Site preparation had begun after Hurricane was dismantled, and the coaster was constructed throughout the winter of 2014/2015. A March 2015 opening date was originally eyeballed, but tough weather forced significant construction delays, with the coaster being completed in late March. The coaster began conducting test runs and landscape work throughout the spring. Following a media preview on May 18, and a first rider preview earlier in the morning, Turbulence had its grand opening for a widely enthusiastic crowd at 2pm EST on May 22, 2015, with public and local dignitaries at hand for the event.

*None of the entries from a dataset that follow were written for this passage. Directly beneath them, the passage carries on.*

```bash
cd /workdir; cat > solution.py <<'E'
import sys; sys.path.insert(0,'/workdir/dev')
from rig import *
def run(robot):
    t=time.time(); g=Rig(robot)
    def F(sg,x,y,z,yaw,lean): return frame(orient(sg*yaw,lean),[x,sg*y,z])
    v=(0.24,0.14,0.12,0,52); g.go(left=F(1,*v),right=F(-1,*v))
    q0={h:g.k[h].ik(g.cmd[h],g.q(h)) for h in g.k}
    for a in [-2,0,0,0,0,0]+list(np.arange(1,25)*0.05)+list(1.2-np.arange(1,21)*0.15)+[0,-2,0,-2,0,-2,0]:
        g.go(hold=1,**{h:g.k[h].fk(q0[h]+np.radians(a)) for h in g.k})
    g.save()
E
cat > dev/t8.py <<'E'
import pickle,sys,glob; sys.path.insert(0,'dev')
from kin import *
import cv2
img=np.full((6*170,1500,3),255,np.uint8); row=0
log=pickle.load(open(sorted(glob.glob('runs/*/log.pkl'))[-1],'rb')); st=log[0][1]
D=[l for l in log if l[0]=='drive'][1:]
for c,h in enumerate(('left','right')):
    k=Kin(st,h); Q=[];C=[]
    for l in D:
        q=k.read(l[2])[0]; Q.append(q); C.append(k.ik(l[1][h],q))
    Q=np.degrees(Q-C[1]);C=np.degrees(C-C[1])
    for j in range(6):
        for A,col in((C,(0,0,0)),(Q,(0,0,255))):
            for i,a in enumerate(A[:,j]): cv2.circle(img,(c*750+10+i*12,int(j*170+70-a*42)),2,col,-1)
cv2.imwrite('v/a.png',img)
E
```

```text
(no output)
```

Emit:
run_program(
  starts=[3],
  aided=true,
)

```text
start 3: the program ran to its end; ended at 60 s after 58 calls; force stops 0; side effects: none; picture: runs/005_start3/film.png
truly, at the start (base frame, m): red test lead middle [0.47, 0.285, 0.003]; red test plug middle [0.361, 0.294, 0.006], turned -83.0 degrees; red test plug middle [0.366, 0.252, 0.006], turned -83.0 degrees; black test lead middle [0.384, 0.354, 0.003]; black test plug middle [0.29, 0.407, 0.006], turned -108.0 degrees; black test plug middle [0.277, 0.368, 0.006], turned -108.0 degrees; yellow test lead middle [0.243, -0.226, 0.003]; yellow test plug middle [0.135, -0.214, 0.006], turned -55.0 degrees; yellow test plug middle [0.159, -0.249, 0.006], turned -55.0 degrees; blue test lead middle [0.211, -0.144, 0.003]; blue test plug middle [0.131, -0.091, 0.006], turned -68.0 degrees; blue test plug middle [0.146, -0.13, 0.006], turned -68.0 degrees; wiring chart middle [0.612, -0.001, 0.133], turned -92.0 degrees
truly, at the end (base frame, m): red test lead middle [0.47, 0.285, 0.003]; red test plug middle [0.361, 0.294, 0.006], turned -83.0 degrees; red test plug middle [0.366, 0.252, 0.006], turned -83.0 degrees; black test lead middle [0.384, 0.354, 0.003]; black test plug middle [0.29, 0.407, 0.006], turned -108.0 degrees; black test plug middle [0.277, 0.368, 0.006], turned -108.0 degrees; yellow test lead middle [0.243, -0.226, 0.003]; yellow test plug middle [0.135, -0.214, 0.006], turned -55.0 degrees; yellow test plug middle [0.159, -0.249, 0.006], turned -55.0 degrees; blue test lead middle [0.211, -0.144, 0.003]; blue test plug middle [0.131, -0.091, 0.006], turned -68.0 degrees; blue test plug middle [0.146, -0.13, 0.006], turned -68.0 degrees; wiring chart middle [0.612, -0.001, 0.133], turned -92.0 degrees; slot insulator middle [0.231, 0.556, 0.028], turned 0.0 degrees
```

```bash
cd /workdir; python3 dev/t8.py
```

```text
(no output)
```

On August 2, 2017, two years after opening, Turbulence welcomed its one millionth rider, who was awarded with 2017 and 2018 park season passes and a prize pack of ride merchandise.

==Characteristics==
===Ride experience===
The ride begins with a 180° right turn into the lift hill, with the cars locked into a non-spinning position, and climbs to a height of 55 ft. The song "Turbulence" by Steve Aoki and Laidback Luke is played from the ride's PA systems on the lift hill, although it is all but drowned out by the sounds of the lift mechanism. Once at the top, free spinning mode is enabled and the ride makes a left turn into the ride's main drop, achieving a top speed of 40 mi/h and pulling up into a large turnaround. Following an airtime hill, the coaster twists through a low-to-the-ground series of track. A cross-layout figure-8, airtime hill, and helix compose much of this section, with a final tight turn leading the trains to hit the brake run with plenty of momentum to spare. A slight turn leads back into the station/storage track. The entire ride experience from station to brakes lasts about a minute.

===Statistics===
Turbulence is 55 ft tall, 1253.3 ft long, and reaches a top speed of 40 mi/h. The coaster is roughly 174 ft feet shorter than the Hurricane coaster that it replaced, although the layout was customized for the park. The coaster runs a pair of 12-passenger trains, each of which consists of three cars that seat four riders each, in two rows of two. In each car, riders are seated forwards and backwards so that they face the outside of the car, and each freely spins throughout the ride layout. These trains are stored via a stacked storage system instead of the typical transfer track and shed found on most rides capable of running multiple trains. Instead of a switch track into a shed, one train can be stored below the station while the other is stored within the station, and can be lifted up via an elevator lift underneath the platform. This system is fairly rare, and can be found on some of Mack Ride's products (e.g. Sierra Sidewinder) and The Big One at Blackpool Pleasure Beach in Blackpool, England.

===Model===
Turbulence is a spinning roller coaster from Mack Rides, and one of three Mack spinners in the United States, the other two being Sierra Sidewinder and the more extreme Time Traveler at Silver Dollar City in Branson, Missouri.

==In popular culture==
Turbulence made an appearance in the final episode (S4E12) of the acclaimed Netflix sitcom Unbreakable Kimmy Schmidt, posing as the fictional new roller coaster The Grabagorn's Horn at a fictionalized Universal Studios. Filming occurred at Adventureland on June 27, 2018.
Turbulence is featured in the Peacock series “Bupkis” by Pete Davidson in season 1 episode 5 titled “For Your Amusement.”